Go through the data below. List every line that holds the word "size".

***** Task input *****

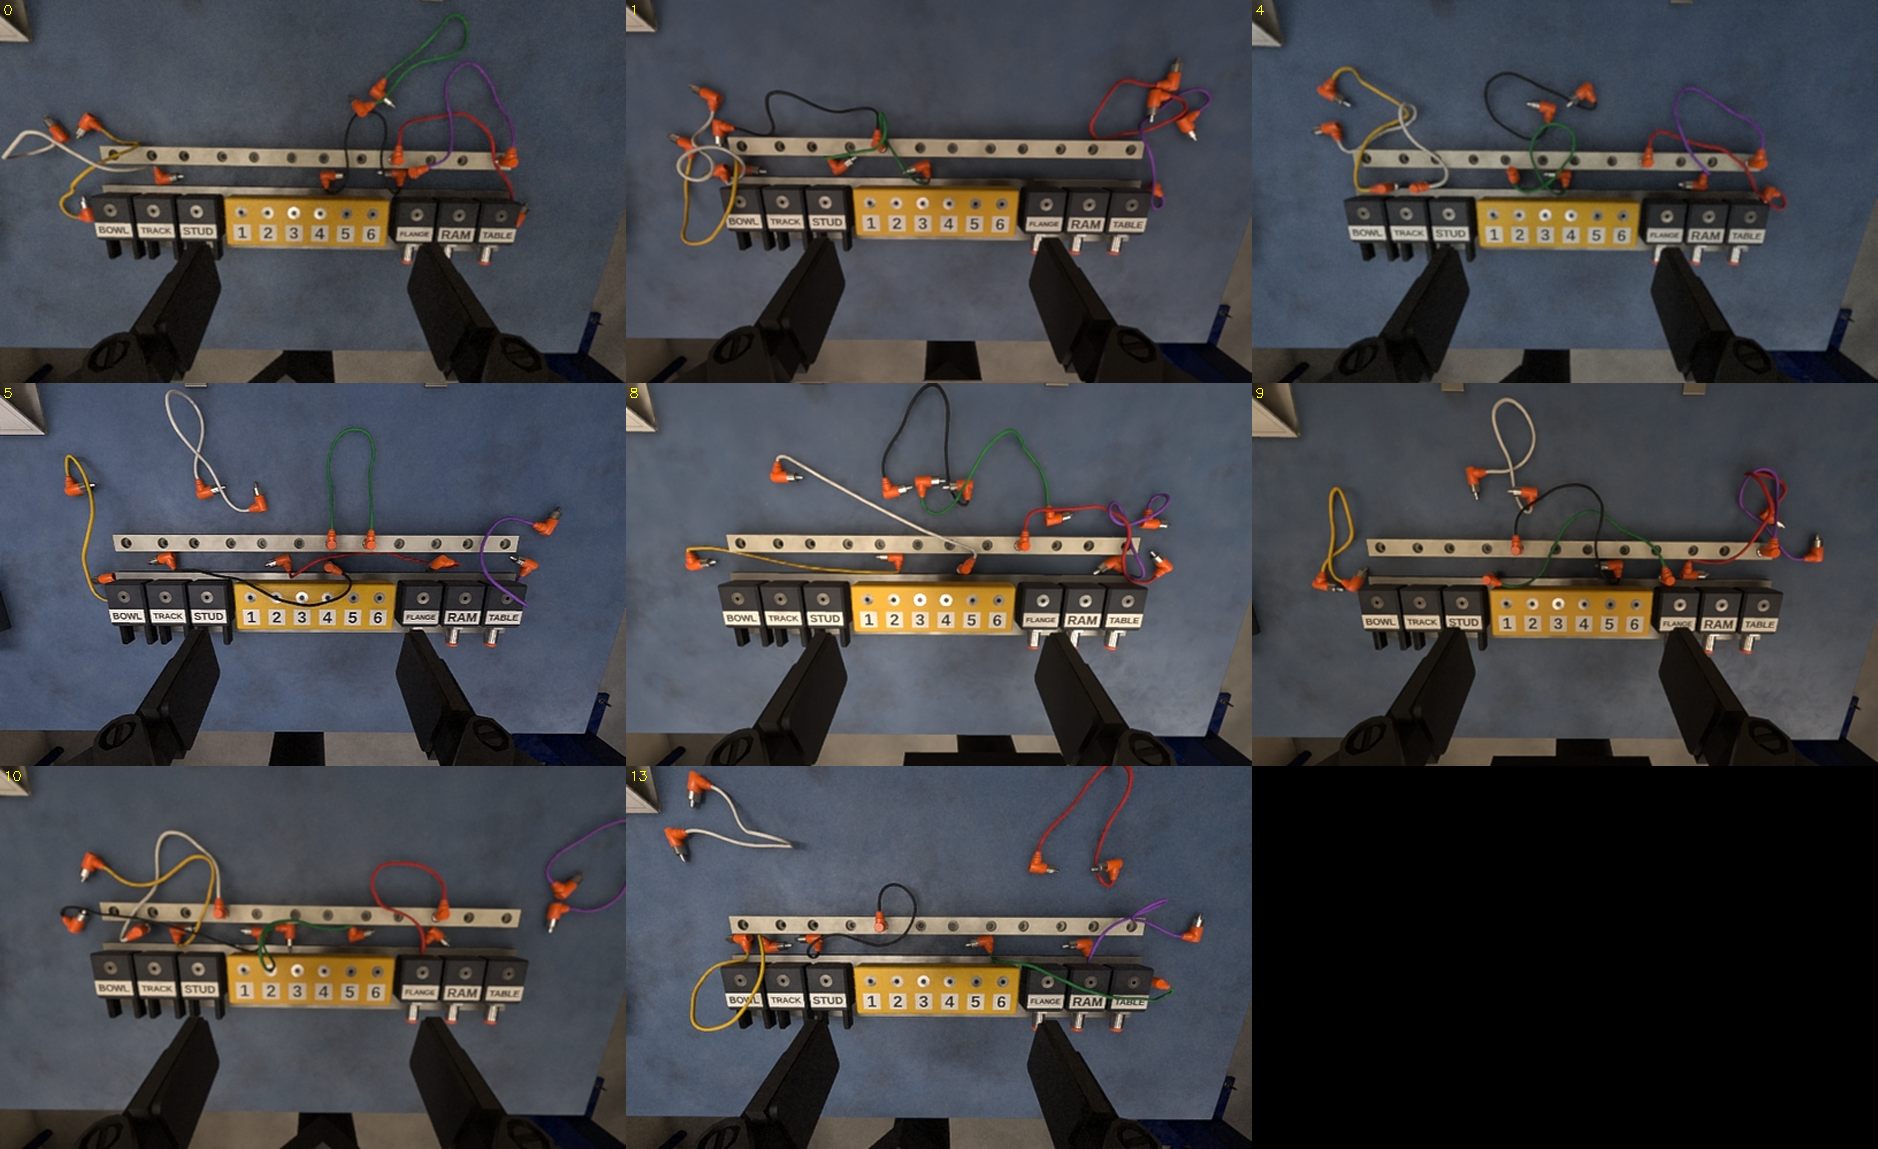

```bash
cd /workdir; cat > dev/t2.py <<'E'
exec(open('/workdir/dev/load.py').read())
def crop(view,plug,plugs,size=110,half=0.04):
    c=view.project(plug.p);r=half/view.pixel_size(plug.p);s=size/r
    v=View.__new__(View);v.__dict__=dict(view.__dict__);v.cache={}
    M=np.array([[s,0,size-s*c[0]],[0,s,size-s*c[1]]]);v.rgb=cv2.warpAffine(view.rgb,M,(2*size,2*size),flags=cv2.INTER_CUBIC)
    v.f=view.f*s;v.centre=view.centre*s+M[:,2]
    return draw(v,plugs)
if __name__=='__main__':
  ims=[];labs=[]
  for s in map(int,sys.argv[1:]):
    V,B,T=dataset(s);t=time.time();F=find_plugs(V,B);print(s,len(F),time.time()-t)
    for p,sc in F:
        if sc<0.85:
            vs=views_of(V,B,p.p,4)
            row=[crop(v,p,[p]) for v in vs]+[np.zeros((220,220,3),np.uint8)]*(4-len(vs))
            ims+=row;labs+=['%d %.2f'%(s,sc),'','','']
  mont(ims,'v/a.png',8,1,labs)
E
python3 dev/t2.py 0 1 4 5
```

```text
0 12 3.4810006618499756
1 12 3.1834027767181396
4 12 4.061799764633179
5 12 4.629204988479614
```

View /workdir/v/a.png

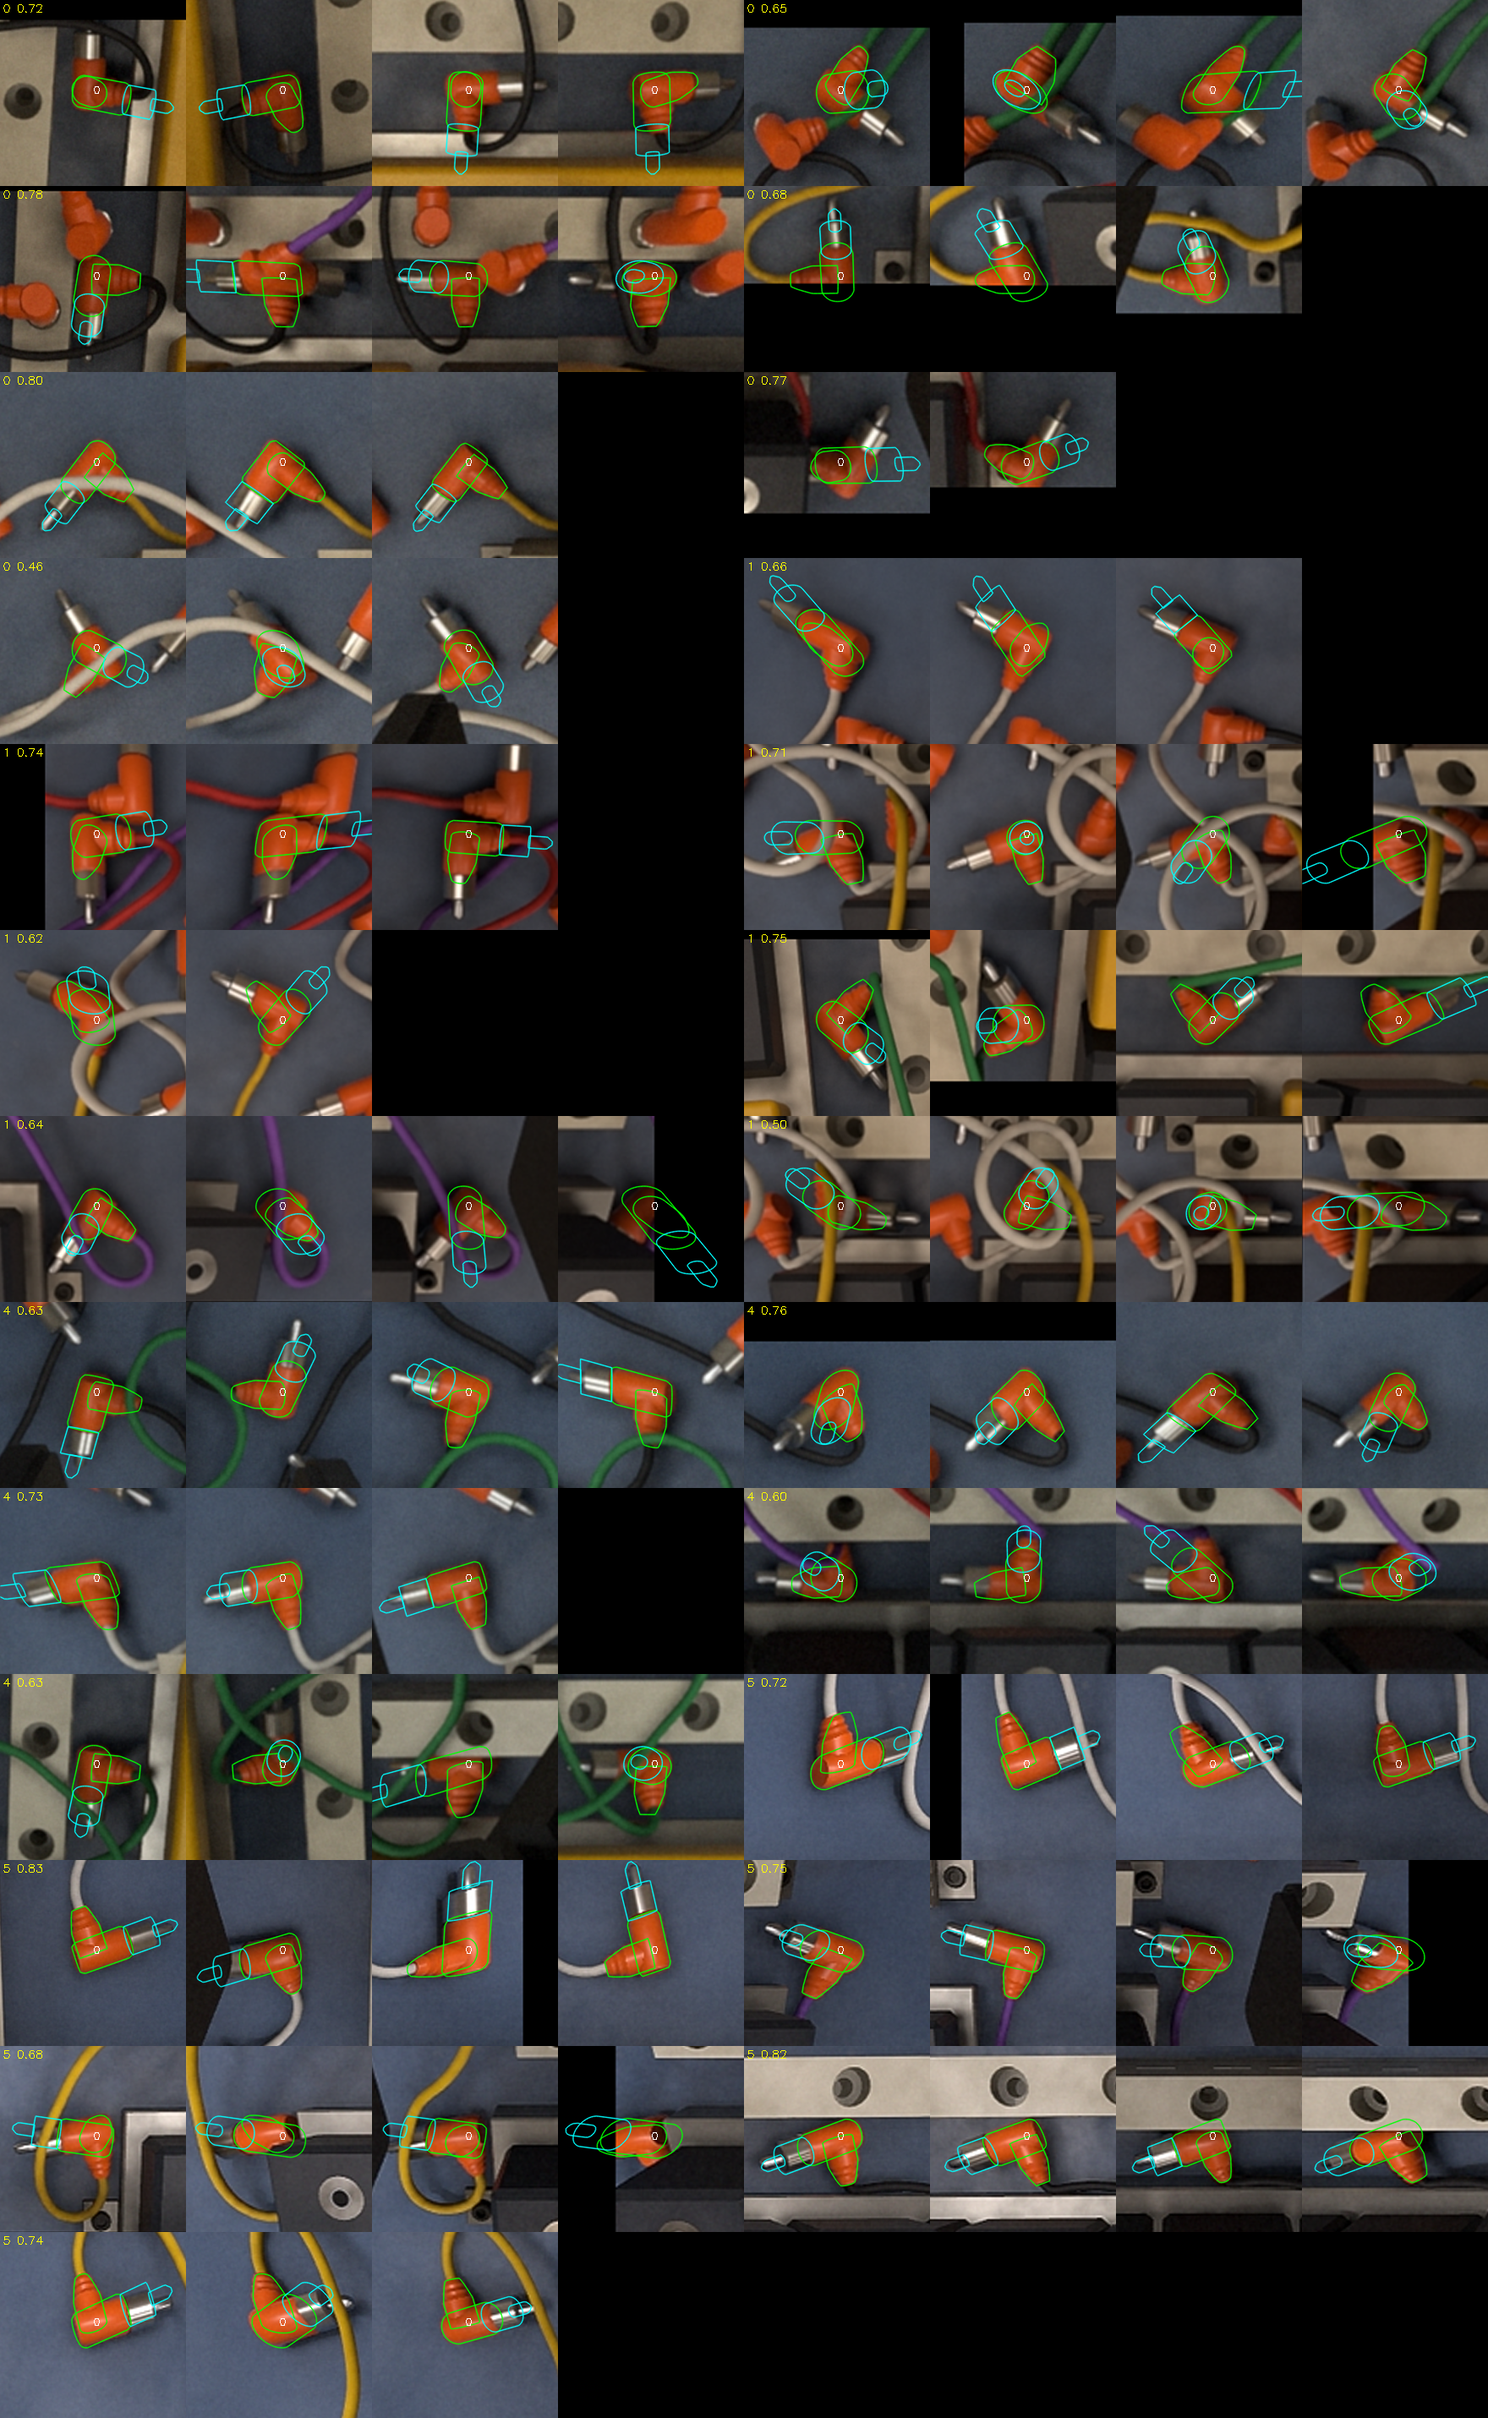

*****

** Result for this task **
def crop(view,plug,plugs,size=110,half=0.04):
    c=view.project(plug.p);r=half/view.pixel_size(plug.p);s=size/r
    M=np.array([[s,0,size-s*c[0]],[0,s,size-s*c[1]]]);v.rgb=cv2.warpAffine(view.rgb,M,(2*size,2*size),flags=cv2.INTER_CUBIC)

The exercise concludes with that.